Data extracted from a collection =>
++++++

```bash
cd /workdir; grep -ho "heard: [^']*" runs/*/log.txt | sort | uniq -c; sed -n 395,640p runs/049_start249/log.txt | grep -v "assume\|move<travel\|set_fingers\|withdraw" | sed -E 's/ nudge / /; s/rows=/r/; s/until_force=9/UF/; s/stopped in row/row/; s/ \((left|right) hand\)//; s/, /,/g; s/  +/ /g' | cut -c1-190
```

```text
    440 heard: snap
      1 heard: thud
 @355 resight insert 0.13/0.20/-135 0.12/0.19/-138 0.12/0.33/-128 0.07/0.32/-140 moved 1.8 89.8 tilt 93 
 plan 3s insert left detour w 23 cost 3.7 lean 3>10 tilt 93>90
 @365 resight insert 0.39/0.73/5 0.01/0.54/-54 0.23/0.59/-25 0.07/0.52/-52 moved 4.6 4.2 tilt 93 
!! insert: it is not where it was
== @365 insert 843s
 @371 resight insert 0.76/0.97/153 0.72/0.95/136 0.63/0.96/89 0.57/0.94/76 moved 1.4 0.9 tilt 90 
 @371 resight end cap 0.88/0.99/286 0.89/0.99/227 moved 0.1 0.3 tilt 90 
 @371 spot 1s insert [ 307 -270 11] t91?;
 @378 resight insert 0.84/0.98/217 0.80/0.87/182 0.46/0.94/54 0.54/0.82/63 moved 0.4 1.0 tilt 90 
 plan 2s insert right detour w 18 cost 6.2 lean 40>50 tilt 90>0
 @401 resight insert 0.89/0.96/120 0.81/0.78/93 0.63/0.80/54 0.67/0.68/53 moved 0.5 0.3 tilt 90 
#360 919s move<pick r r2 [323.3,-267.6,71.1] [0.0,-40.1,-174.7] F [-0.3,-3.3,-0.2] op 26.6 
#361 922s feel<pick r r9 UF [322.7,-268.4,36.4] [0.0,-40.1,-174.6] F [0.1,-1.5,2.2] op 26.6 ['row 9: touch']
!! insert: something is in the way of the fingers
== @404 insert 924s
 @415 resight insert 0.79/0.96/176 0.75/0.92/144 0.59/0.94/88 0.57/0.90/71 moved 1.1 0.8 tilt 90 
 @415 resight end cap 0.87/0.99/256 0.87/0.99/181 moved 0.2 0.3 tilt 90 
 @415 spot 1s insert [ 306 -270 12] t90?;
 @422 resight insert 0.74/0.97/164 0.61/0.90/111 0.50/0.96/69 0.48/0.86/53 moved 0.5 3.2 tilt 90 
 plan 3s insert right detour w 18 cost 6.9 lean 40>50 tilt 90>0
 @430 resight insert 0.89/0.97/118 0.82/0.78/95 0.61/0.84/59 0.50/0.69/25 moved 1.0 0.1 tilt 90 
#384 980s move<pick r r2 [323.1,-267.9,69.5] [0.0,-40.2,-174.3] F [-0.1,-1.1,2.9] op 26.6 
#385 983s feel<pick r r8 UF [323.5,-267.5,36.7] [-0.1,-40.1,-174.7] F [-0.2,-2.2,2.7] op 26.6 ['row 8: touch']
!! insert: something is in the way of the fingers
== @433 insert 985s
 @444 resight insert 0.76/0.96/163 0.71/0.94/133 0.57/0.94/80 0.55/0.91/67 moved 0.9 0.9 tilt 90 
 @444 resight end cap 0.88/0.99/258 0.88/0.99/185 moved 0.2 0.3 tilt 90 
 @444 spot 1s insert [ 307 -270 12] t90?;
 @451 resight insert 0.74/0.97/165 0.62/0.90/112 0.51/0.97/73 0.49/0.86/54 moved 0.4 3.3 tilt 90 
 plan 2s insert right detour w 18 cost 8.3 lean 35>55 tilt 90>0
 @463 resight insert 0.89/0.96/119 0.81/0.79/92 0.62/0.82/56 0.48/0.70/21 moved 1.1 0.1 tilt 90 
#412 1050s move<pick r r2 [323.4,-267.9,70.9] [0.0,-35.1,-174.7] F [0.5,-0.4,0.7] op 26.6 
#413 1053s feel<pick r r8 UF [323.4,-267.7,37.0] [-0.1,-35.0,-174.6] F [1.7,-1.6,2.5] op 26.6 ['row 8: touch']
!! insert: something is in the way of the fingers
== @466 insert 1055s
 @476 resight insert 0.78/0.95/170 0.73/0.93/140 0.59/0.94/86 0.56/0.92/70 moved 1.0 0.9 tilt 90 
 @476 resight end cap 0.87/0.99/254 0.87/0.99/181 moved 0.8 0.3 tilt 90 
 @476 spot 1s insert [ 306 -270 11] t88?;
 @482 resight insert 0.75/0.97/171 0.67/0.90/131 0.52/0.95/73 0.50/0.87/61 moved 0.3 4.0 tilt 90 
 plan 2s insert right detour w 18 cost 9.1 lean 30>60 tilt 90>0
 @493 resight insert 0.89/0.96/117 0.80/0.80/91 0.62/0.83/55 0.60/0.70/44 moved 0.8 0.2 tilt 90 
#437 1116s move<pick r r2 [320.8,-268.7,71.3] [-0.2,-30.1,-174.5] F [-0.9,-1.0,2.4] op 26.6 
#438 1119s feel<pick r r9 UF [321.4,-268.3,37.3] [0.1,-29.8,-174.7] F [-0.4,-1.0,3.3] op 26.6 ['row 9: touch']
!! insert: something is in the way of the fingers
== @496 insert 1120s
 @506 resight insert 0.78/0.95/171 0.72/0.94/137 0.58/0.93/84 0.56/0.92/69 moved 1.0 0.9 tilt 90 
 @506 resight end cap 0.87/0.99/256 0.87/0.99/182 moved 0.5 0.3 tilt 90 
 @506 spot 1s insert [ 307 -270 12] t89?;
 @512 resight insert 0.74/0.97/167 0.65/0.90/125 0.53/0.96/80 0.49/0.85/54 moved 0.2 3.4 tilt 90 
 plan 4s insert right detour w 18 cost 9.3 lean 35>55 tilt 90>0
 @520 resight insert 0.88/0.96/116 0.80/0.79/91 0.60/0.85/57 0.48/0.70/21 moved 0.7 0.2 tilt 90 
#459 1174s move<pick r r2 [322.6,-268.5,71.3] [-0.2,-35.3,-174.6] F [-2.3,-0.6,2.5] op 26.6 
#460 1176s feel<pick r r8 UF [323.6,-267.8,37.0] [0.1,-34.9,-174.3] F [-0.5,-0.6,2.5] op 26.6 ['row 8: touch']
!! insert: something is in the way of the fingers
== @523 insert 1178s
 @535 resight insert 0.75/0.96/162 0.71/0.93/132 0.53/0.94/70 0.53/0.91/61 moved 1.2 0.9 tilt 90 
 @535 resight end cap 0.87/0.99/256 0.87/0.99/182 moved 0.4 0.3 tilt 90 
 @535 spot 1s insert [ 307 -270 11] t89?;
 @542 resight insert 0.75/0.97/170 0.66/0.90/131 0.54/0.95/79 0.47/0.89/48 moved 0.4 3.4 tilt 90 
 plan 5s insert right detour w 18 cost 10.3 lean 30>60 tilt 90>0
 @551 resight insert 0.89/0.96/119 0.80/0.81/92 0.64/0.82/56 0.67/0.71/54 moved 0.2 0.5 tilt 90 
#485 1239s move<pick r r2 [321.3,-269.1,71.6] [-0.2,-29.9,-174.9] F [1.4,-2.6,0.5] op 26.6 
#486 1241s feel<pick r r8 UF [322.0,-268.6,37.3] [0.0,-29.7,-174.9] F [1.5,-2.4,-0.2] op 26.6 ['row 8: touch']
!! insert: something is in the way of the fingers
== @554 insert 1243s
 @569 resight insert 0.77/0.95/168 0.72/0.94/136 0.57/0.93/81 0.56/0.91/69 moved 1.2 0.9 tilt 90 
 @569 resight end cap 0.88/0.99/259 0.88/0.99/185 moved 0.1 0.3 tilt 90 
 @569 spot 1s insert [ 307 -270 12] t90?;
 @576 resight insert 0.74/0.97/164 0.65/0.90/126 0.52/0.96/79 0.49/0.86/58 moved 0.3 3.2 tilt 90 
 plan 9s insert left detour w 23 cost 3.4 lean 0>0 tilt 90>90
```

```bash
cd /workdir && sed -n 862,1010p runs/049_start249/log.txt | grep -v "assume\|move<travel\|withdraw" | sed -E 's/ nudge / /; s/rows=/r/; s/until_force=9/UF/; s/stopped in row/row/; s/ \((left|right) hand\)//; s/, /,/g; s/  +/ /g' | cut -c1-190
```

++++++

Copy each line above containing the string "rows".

cd /workdir; grep -ho "heard: [^']*" runs/*/log.txt | sort | uniq -c; sed -n 395,640p runs/049_start249/log.txt | grep -v "assume\|move<travel\|set_fingers\|withdraw" | sed -E 's/ nudge / /; s/rows=/r/; s/until_force=9/UF/; s/stopped in row/row/; s/ \((left|right) hand\)//; s/, /,/g; s/  +/ /g' | cut -c1-190
cd /workdir && sed -n 862,1010p runs/049_start249/log.txt | grep -v "assume\|move<travel\|withdraw" | sed -E 's/ nudge / /; s/rows=/r/; s/until_force=9/UF/; s/stopped in row/row/; s/ \((left|right) hand\)//; s/, /,/g; s/  +/ /g' | cut -c1-190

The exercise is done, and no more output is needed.